For the working poor in particular, homelessness is only a step or two away. Here’s a scenario that happens all too often here in Britain. Consider a family who live in social housing, a man, woman and child or children. Imagine that the family are poor, perhaps only managing on one wage. Now imagine that the man and the woman split up. Chances are, and statistics would seem to support that the woman stays in the home with the children, and the man moves out. Unless that man can lay his hands on a lump sum of cash to pay a deposit for other accommodation (and who has a lump sum saved away when it’s a struggle to live on what he earns, never mind save some each week?), then that man will struggle to find somewhere to live. If he’s lucky he may have family or friends who can help him out, but if he’s alone, then he really is alone. Because the authorities do not have to help him. There is no housing support for men who are homeless, especially for those without children.

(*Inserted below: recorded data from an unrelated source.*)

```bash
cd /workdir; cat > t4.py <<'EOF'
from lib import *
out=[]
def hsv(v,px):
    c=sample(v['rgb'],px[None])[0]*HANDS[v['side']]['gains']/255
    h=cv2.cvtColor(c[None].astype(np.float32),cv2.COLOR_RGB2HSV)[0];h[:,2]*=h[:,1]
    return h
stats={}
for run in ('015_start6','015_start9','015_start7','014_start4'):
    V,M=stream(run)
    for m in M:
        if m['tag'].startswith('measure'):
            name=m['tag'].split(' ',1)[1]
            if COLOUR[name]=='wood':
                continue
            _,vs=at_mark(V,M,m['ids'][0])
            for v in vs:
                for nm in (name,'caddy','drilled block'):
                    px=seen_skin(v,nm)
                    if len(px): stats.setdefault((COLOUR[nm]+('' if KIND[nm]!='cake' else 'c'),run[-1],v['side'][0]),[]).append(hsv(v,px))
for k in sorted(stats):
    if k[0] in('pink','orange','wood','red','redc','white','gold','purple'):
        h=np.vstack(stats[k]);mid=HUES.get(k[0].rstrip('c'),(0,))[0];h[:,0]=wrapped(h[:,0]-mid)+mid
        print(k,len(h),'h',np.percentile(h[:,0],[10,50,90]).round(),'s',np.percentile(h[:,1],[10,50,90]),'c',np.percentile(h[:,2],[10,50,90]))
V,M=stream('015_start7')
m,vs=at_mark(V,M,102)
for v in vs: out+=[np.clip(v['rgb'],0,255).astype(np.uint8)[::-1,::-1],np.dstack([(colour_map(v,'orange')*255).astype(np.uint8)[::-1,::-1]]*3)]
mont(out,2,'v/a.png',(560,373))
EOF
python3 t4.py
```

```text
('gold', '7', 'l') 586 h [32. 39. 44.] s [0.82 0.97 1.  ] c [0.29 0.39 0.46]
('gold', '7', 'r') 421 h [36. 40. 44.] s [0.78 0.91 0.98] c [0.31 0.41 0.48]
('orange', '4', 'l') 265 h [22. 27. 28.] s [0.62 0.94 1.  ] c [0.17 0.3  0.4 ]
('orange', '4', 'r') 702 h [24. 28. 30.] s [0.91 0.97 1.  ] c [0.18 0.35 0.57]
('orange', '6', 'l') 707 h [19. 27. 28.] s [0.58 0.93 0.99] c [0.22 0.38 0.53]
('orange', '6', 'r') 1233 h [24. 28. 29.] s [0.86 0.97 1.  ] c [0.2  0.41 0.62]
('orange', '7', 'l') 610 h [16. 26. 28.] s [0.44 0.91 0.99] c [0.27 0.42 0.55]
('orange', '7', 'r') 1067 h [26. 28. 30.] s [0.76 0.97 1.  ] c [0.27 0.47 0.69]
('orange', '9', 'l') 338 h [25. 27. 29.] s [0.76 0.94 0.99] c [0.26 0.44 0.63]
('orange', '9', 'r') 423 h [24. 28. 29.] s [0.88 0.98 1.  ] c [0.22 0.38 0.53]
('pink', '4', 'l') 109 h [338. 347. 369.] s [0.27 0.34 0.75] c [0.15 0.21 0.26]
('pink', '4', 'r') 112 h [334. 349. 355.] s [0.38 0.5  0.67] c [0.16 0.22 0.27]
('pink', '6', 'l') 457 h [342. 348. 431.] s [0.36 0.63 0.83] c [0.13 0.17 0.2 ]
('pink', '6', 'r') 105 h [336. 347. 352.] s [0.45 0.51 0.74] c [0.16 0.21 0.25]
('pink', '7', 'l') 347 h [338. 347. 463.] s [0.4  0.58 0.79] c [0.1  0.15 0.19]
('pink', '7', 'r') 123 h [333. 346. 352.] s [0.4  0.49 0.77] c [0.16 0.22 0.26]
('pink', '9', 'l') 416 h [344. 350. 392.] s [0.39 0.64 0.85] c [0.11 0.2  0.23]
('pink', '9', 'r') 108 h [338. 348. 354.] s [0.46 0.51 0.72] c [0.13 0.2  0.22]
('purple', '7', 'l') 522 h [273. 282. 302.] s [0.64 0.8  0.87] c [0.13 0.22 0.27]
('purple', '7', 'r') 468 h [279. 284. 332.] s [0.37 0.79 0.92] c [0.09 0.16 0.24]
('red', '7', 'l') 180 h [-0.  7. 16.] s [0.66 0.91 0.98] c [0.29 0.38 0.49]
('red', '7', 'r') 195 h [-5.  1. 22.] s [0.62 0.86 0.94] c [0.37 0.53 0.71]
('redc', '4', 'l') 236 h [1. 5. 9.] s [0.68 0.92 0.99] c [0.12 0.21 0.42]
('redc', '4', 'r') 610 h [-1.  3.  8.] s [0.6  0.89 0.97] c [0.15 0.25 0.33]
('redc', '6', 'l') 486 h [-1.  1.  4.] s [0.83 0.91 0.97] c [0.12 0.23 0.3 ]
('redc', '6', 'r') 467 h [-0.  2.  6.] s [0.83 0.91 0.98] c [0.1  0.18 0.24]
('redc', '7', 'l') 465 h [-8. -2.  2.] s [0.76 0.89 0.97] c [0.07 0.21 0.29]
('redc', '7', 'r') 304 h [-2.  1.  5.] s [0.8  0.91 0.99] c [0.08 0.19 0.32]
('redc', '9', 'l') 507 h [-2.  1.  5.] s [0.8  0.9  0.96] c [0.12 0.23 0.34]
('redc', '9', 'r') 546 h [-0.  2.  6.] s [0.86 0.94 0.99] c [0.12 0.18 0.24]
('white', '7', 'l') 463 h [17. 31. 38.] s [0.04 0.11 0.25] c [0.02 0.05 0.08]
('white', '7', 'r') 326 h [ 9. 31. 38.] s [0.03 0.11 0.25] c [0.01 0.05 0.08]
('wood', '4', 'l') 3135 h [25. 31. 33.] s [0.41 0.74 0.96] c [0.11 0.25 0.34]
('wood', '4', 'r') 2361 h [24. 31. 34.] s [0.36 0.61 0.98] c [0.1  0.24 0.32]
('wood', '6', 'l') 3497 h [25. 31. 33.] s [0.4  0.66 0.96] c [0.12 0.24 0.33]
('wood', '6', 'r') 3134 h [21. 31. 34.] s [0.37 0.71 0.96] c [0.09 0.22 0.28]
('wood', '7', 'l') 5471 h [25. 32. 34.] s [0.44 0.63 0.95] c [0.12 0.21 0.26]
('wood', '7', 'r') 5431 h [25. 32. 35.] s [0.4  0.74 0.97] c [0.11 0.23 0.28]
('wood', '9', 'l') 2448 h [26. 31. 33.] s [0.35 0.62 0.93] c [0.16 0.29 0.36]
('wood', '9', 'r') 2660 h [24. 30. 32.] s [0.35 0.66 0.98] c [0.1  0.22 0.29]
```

For the working poor, and those without savings, homelessness is never that far away. It might seem like it is, but the reality is that should an emergency occur, or should the breadwinner lose their job and the rent cannot be paid, homelessness becomes a very real threat.
So what an we do? I do not know. We can try and help in any little way we can, with donations of food or money, but all that does is help to alleviate a small measure of discomfort. Until we get rid of a system that would reduce humans to this life because they have no money, then I don’t think we will be able to make any meaningful change. It’s almost funny, that governments can find millions of pounds for wars and their own political agendas, nuclear armourment, highspeed rail (that nobody wants), or bailing out the bankers, but when it comes to the need of the people, there’s no money to be found anywhere.
Until we can get rid of this system that doesn’t value human life, that views us as mere workers, cogs in the machine of industry, then I fear things will stay the same.
My name is Emma Kathryn, an eclectic witch, my path is a mixture of traditional European witchcraft, voodoo and obeah, a mixture representing my heritage. I live in the middle of England in a little town in Nottinghamshire, with my partner, two teenage sons and two crazy dogs, Boo and Dexter. When not working in a bookshop full time, I like to spend time with my family outdoors, with the dogs. And weaving magic, of course!